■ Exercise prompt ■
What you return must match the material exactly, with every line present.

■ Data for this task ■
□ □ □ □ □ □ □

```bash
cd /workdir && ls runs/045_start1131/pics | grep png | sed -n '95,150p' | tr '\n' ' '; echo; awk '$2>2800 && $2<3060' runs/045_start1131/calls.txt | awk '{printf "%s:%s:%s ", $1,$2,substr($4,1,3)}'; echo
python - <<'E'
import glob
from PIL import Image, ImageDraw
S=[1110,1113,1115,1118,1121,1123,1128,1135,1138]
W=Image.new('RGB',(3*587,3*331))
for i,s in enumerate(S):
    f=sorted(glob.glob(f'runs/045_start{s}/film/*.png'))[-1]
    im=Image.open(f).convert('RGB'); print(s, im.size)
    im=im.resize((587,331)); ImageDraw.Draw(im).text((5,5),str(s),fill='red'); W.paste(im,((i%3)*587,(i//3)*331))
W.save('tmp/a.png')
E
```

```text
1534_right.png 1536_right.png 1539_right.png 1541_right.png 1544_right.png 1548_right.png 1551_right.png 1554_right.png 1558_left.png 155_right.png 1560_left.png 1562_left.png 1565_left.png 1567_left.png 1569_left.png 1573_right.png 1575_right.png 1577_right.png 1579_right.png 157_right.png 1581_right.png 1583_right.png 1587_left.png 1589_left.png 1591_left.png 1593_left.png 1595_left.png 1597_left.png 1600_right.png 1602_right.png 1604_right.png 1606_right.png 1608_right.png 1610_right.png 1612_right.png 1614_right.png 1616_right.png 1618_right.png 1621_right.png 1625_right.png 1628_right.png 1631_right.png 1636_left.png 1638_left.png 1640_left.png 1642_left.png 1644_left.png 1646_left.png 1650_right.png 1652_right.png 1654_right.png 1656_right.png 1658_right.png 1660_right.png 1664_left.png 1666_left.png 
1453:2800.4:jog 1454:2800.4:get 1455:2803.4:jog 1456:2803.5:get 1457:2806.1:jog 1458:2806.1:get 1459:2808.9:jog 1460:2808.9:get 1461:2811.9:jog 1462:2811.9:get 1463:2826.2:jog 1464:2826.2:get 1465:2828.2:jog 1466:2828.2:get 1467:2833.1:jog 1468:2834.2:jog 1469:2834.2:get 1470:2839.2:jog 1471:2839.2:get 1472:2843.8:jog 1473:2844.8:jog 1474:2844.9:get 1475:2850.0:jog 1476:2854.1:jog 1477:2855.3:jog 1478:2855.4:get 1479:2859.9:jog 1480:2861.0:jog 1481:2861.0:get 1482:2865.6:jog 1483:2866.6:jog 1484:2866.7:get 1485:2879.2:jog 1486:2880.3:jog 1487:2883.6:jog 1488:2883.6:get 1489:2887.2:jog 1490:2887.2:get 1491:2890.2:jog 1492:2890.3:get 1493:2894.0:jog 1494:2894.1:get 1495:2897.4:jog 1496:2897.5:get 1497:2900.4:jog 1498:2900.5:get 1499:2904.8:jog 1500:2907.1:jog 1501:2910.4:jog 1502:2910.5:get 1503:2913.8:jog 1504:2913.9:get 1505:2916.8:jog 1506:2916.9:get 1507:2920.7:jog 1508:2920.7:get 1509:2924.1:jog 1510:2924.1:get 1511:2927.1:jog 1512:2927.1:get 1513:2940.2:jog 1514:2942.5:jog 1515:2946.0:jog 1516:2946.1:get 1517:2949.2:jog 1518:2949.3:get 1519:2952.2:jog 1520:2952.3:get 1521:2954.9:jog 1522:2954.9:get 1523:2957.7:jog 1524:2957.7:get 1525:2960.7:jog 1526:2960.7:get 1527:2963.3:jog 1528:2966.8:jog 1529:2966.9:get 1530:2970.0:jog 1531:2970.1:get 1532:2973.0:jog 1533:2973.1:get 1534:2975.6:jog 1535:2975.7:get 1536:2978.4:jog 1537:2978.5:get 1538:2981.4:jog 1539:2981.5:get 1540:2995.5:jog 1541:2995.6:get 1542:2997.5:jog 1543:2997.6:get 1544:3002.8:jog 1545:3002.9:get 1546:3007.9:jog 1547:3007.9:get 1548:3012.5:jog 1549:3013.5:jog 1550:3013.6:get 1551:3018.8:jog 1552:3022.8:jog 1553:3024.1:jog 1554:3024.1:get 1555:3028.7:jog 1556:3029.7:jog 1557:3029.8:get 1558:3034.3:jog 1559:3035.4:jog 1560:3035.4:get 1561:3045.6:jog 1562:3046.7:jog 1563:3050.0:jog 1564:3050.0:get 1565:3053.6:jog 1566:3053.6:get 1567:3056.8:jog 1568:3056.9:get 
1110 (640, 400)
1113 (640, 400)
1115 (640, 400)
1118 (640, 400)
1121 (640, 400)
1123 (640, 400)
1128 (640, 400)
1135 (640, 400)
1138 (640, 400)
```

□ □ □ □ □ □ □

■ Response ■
```bash
cd /workdir && ls runs/045_start1131/pics | grep png | sed -n '95,150p' | tr '\n' ' '; echo; awk '$2>2800 && $2<3060' runs/045_start1131/calls.txt | awk '{printf "%s:%s:%s ", $1,$2,substr($4,1,3)}'; echo
python - <<'E'
import glob
from PIL import Image, ImageDraw
S=[1110,1113,1115,1118,1121,1123,1128,1135,1138]
W=Image.new('RGB',(3*587,3*331))
for i,s in enumerate(S):
    f=sorted(glob.glob(f'runs/045_start{s}/film/*.png'))[-1]
    im=Image.open(f).convert('RGB'); print(s, im.size)
    im=im.resize((587,331)); ImageDraw.Draw(im).text((5,5),str(s),fill='red'); W.paste(im,((i%3)*587,(i//3)*331))
W.save('tmp/a.png')
E
```

```text
1534_right.png 1536_right.png 1539_right.png 1541_right.png 1544_right.png 1548_right.png 1551_right.png 1554_right.png 1558_left.png 155_right.png 1560_left.png 1562_left.png 1565_left.png 1567_left.png 1569_left.png 1573_right.png 1575_right.png 1577_right.png 1579_right.png 157_right.png 1581_right.png 1583_right.png 1587_left.png 1589_left.png 1591_left.png 1593_left.png 1595_left.png 1597_left.png 1600_right.png 1602_right.png 1604_right.png 1606_right.png 1608_right.png 1610_right.png 1612_right.png 1614_right.png 1616_right.png 1618_right.png 1621_right.png 1625_right.png 1628_right.png 1631_right.png 1636_left.png 1638_left.png 1640_left.png 1642_left.png 1644_left.png 1646_left.png 1650_right.png 1652_right.png 1654_right.png 1656_right.png 1658_right.png 1660_right.png 1664_left.png 1666_left.png 
1453:2800.4:jog 1454:2800.4:get 1455:2803.4:jog 1456:2803.5:get 1457:2806.1:jog 1458:2806.1:get 1459:2808.9:jog 1460:2808.9:get 1461:2811.9:jog 1462:2811.9:get 1463:2826.2:jog 1464:2826.2:get 1465:2828.2:jog 1466:2828.2:get 1467:2833.1:jog 1468:2834.2:jog 1469:2834.2:get 1470:2839.2:jog 1471:2839.2:get 1472:2843.8:jog 1473:2844.8:jog 1474:2844.9:get 1475:2850.0:jog 1476:2854.1:jog 1477:2855.3:jog 1478:2855.4:get 1479:2859.9:jog 1480:2861.0:jog 1481:2861.0:get 1482:2865.6:jog 1483:2866.6:jog 1484:2866.7:get 1485:2879.2:jog 1486:2880.3:jog 1487:2883.6:jog 1488:2883.6:get 1489:2887.2:jog 1490:2887.2:get 1491:2890.2:jog 1492:2890.3:get 1493:2894.0:jog 1494:2894.1:get 1495:2897.4:jog 1496:2897.5:get 1497:2900.4:jog 1498:2900.5:get 1499:2904.8:jog 1500:2907.1:jog 1501:2910.4:jog 1502:2910.5:get 1503:2913.8:jog 1504:2913.9:get 1505:2916.8:jog 1506:2916.9:get 1507:2920.7:jog 1508:2920.7:get 1509:2924.1:jog 1510:2924.1:get 1511:2927.1:jog 1512:2927.1:get 1513:2940.2:jog 1514:2942.5:jog 1515:2946.0:jog 1516:2946.1:get 1517:2949.2:jog 1518:2949.3:get 1519:2952.2:jog 1520:2952.3:get 1521:2954.9:jog 1522:2954.9:get 1523:2957.7:jog 1524:2957.7:get 1525:2960.7:jog 1526:2960.7:get 1527:2963.3:jog 1528:2966.8:jog 1529:2966.9:get 1530:2970.0:jog 1531:2970.1:get 1532:2973.0:jog 1533:2973.1:get 1534:2975.6:jog 1535:2975.7:get 1536:2978.4:jog 1537:2978.5:get 1538:2981.4:jog 1539:2981.5:get 1540:2995.5:jog 1541:2995.6:get 1542:2997.5:jog 1543:2997.6:get 1544:3002.8:jog 1545:3002.9:get 1546:3007.9:jog 1547:3007.9:get 1548:3012.5:jog 1549:3013.5:jog 1550:3013.6:get 1551:3018.8:jog 1552:3022.8:jog 1553:3024.1:jog 1554:3024.1:get 1555:3028.7:jog 1556:3029.7:jog 1557:3029.8:get 1558:3034.3:jog 1559:3035.4:jog 1560:3035.4:get 1561:3045.6:jog 1562:3046.7:jog 1563:3050.0:jog 1564:3050.0:get 1565:3053.6:jog 1566:3053.6:get 1567:3056.8:jog 1568:3056.9:get 
1110 (640, 400)
1113 (640, 400)
1115 (640, 400)
1118 (640, 400)
1121 (640, 400)
1123 (640, 400)
1128 (640, 400)
1135 (640, 400)
1138 (640, 400)
```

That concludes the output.